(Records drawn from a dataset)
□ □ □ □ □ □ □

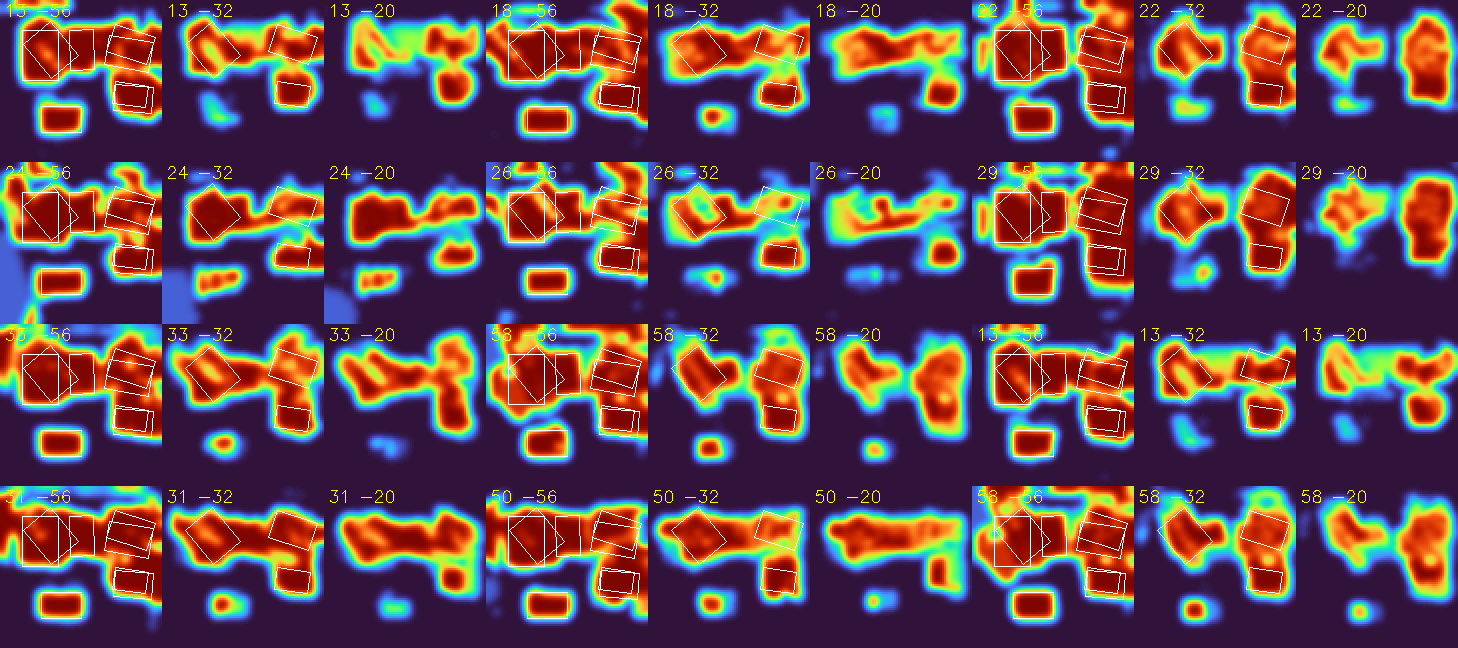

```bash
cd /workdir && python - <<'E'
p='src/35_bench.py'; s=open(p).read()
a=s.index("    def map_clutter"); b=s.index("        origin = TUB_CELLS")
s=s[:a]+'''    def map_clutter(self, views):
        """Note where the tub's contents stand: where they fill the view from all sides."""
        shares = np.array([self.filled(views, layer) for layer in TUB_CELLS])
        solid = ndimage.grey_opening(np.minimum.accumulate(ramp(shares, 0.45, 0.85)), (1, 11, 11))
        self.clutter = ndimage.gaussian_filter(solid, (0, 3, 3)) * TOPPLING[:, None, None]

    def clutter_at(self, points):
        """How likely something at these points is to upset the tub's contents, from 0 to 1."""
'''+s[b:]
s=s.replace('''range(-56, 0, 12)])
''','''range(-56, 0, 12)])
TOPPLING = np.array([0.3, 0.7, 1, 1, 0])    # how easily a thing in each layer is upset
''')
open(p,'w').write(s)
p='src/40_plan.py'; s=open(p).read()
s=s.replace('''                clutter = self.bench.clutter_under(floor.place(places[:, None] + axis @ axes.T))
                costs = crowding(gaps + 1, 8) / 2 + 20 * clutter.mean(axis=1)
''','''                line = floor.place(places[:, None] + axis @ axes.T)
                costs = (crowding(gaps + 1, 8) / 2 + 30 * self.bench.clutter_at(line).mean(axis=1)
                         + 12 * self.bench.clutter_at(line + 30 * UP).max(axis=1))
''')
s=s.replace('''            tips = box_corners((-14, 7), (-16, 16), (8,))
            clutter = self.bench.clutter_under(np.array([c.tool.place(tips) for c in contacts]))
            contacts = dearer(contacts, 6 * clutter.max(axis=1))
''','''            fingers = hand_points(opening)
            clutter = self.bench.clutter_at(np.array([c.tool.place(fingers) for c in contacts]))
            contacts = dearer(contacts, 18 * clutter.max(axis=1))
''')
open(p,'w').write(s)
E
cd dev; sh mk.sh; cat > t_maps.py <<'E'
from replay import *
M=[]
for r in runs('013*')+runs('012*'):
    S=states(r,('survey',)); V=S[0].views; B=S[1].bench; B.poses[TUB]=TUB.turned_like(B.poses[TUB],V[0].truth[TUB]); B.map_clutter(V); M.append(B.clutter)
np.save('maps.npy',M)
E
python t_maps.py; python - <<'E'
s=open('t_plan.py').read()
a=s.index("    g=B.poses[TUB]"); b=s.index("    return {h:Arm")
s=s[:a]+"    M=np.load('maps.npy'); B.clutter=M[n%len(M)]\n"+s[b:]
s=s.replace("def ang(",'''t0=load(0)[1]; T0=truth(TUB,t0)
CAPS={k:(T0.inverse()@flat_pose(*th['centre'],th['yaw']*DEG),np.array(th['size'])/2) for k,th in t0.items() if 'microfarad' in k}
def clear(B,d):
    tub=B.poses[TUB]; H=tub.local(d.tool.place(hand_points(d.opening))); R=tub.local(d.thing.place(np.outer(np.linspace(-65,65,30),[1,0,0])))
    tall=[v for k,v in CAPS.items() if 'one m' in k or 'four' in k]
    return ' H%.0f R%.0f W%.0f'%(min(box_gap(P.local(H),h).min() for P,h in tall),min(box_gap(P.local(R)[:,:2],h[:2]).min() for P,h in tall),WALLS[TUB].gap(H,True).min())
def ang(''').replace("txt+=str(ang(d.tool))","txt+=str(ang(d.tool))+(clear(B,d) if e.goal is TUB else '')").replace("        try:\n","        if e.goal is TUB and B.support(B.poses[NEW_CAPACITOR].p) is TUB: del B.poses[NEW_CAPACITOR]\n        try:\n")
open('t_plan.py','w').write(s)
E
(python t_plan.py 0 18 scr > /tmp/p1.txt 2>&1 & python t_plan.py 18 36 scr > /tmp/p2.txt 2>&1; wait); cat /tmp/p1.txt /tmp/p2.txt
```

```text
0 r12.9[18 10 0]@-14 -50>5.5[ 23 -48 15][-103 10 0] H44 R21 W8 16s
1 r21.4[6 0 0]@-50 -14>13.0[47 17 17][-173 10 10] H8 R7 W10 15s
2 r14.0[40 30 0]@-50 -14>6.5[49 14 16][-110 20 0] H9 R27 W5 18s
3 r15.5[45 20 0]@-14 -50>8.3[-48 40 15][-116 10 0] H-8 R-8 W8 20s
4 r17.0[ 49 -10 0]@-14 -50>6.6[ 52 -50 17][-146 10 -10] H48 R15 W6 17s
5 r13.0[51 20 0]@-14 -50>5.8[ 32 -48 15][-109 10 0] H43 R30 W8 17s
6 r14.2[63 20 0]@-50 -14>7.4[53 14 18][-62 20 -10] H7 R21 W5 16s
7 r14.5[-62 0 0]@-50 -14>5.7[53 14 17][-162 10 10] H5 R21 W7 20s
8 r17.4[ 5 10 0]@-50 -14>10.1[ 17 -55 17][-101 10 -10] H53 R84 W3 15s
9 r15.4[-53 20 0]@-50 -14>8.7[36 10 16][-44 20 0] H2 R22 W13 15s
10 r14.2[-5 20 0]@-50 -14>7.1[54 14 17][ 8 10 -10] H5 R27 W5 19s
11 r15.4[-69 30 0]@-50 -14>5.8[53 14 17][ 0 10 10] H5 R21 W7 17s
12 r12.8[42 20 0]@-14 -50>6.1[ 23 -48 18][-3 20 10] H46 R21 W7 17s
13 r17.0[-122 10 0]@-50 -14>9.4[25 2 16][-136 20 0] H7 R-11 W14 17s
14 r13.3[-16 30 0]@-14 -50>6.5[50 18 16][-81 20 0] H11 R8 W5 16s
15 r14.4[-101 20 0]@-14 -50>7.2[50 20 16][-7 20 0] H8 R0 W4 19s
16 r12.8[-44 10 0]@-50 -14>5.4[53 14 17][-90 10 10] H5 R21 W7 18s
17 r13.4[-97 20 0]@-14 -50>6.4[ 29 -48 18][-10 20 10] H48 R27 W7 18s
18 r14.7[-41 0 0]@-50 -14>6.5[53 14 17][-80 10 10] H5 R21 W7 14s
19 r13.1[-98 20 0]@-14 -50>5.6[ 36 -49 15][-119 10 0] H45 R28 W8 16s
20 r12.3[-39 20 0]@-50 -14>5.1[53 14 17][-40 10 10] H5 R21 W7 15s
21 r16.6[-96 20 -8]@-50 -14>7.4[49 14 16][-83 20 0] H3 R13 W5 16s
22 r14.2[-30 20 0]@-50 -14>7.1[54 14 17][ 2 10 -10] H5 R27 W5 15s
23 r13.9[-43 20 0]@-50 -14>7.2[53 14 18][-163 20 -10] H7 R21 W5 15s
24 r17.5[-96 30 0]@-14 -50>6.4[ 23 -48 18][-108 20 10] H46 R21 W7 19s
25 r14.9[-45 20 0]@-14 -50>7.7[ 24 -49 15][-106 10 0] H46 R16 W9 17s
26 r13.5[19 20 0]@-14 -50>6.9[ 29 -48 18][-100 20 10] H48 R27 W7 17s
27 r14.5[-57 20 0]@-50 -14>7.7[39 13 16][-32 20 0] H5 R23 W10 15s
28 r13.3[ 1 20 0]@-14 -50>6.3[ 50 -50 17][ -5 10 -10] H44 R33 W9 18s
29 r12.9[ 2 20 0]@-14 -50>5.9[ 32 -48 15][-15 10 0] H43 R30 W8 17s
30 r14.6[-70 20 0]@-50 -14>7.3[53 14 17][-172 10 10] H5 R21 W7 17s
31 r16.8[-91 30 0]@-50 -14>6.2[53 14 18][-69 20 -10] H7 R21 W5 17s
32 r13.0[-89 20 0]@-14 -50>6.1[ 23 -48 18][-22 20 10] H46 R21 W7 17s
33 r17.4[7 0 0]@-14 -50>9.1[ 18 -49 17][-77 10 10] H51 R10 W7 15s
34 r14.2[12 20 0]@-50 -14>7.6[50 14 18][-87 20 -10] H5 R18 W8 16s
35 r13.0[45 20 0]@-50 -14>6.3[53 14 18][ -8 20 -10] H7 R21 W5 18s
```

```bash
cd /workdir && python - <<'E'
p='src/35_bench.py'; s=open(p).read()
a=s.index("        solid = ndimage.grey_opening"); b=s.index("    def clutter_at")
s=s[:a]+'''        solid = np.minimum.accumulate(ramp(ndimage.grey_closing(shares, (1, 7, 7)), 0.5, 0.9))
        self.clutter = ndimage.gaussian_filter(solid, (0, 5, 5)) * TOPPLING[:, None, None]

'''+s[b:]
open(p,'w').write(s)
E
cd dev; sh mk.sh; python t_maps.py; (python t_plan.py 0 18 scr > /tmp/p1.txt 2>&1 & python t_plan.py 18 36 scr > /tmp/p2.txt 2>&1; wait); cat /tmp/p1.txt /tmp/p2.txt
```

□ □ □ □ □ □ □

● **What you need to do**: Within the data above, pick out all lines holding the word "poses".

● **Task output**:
    S=states(r,('survey',)); V=S[0].views; B=S[1].bench; B.poses[TUB]=TUB.turned_like(B.poses[TUB],V[0].truth[TUB]); B.map_clutter(V); M.append(B.clutter)
a=s.index("    g=B.poses[TUB]"); b=s.index("    return {h:Arm")
    tub=B.poses[TUB]; H=tub.local(d.tool.place(hand_points(d.opening))); R=tub.local(d.thing.place(np.outer(np.linspace(-65,65,30),[1,0,0])))
def ang(''').replace("txt+=str(ang(d.tool))","txt+=str(ang(d.tool))+(clear(B,d) if e.goal is TUB else '')").replace("        try:\n","        if e.goal is TUB and B.support(B.poses[NEW_CAPACITOR].p) is TUB: del B.poses[NEW_CAPACITOR]\n        try:\n")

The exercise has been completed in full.